I agree with you and disagree with you at the same time.
(I think your numbers of deaths on the roads ~17,000 is a bit high if you are talking about the UK, although I agree for cyclists, it's about 100 killed each year in the UK. Are you including the seriously injured too in the 17,500 figure? )
The raw figures for road deaths in 2018:
The road safety charity. For safe and healthy journeys
www.brake.org.uk
1784 deaths: 99 cyclists, 777 car occupants, 456 pedestrians, 354 motorcyclists, and I assume the remainder are from coaches, buses and lorries.
So more car occupants die each year on the road than cyclists, from the raw data. But people travel more by car than by bike in the UK. The question is then relative risk and how this is calculated. Do you do this by mile? By number of trips? How do you get a representative estimate? How does it vary by region and urban vs. rural? How does it vary by age of the cyclist? Depending on the model you use and the assumptions you make, you can draw many different conclusions.
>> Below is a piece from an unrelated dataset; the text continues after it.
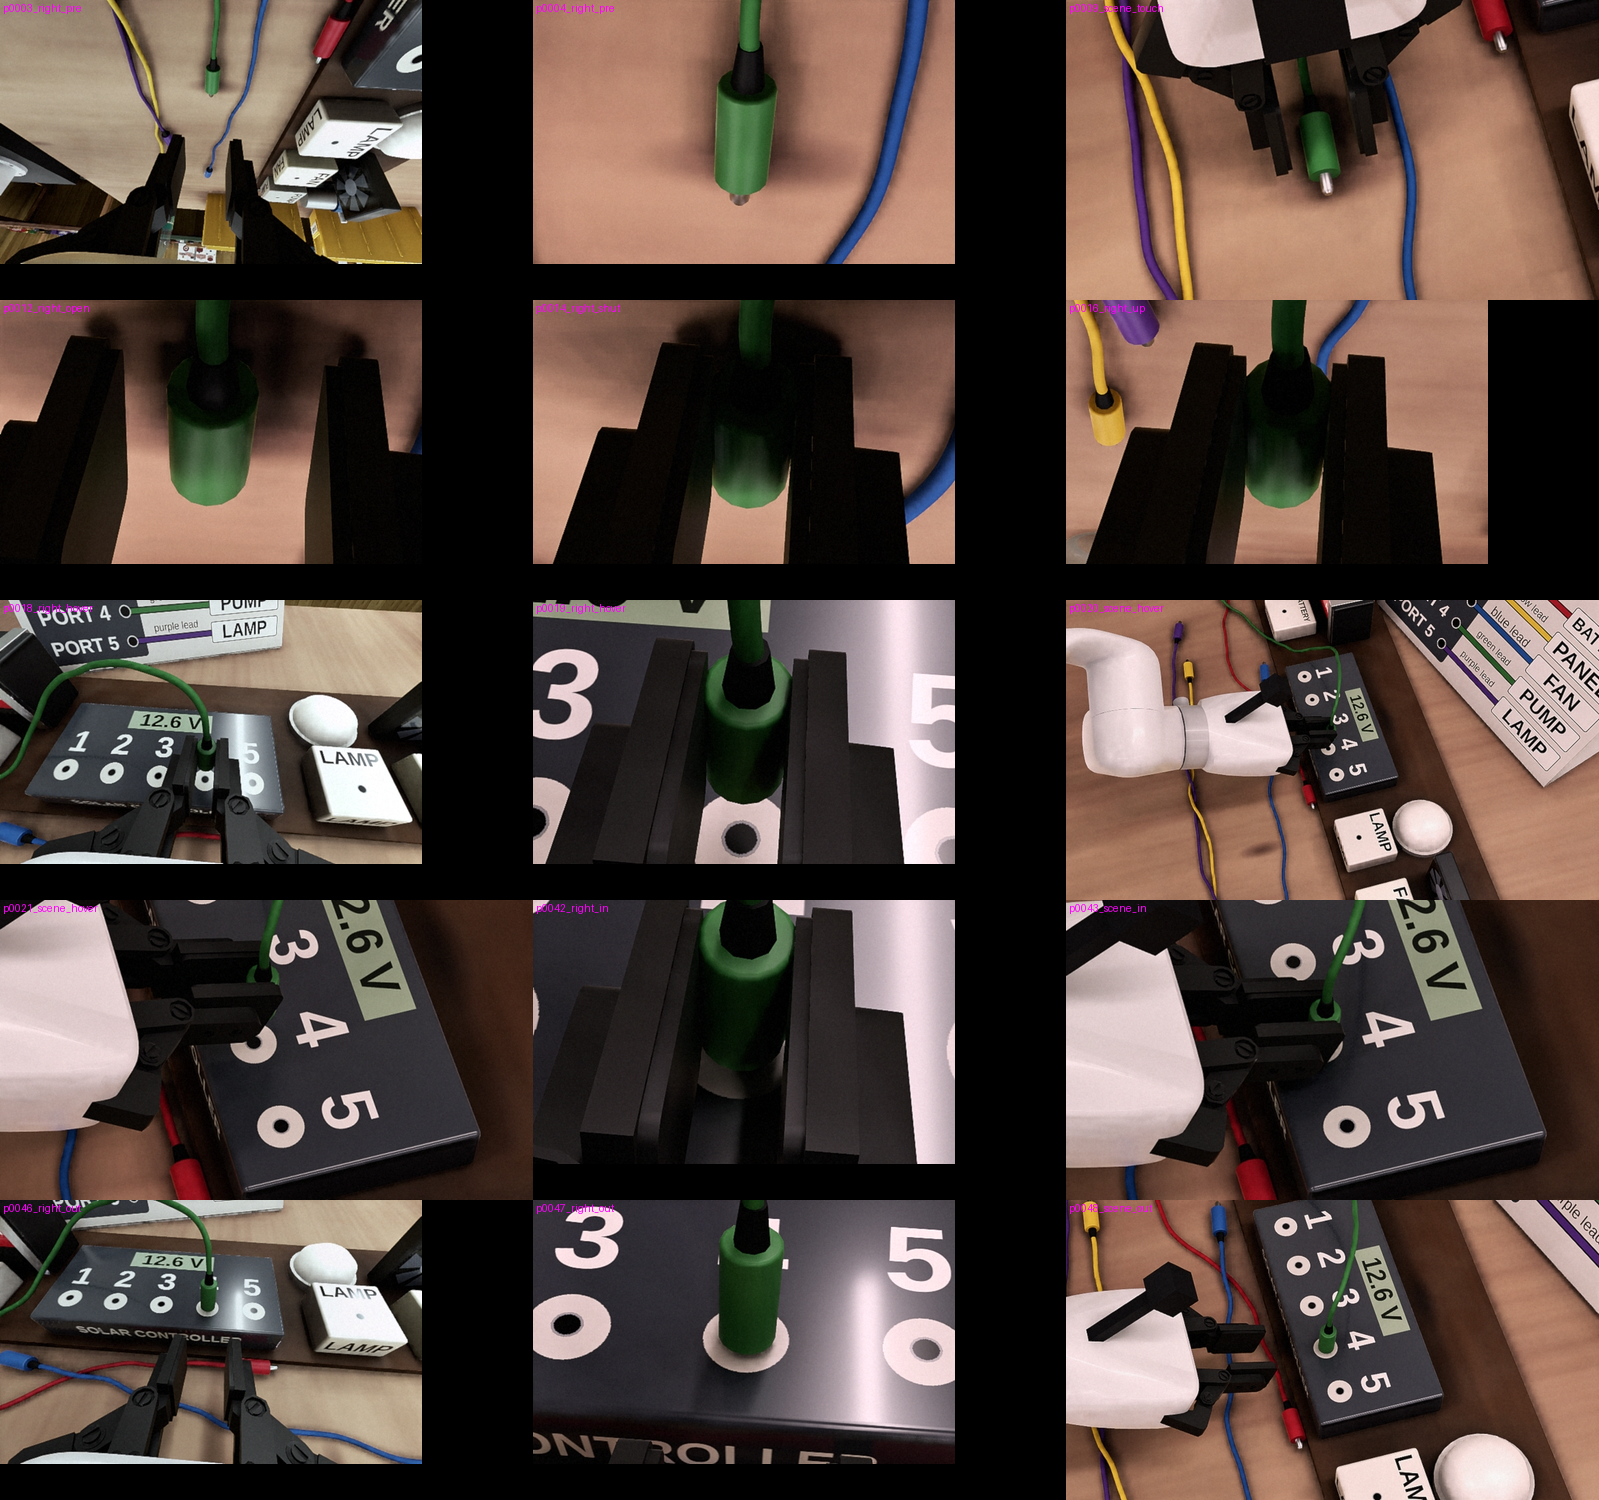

Also, by your argument, you would also never walk anywhere, due to the number of pedestrians that get killed each year standing on pavements by cars. So you'd have to go everywhere by car in order to be "safe".
However, their are many other risks associated with driving.
Health is affected by lack of exercise and this can cause early death. Pollution from cars also kills many thousands more each year than from collisions. Not to mention deaths that occur due to climate change brought on by CO2 from cars.
Unfortunately, I don't think anyone has looked at bringing all these factors together into a comparative statistic.
I do agree that 100 cyclists killed each year and about 17,000 seriously injured is far far too high and this is only going to be reduced by driver education, reduction in speed limits, effective enforcement and the creation of a transport infrastructure that is centred around people and not cars (ie walking and cycling).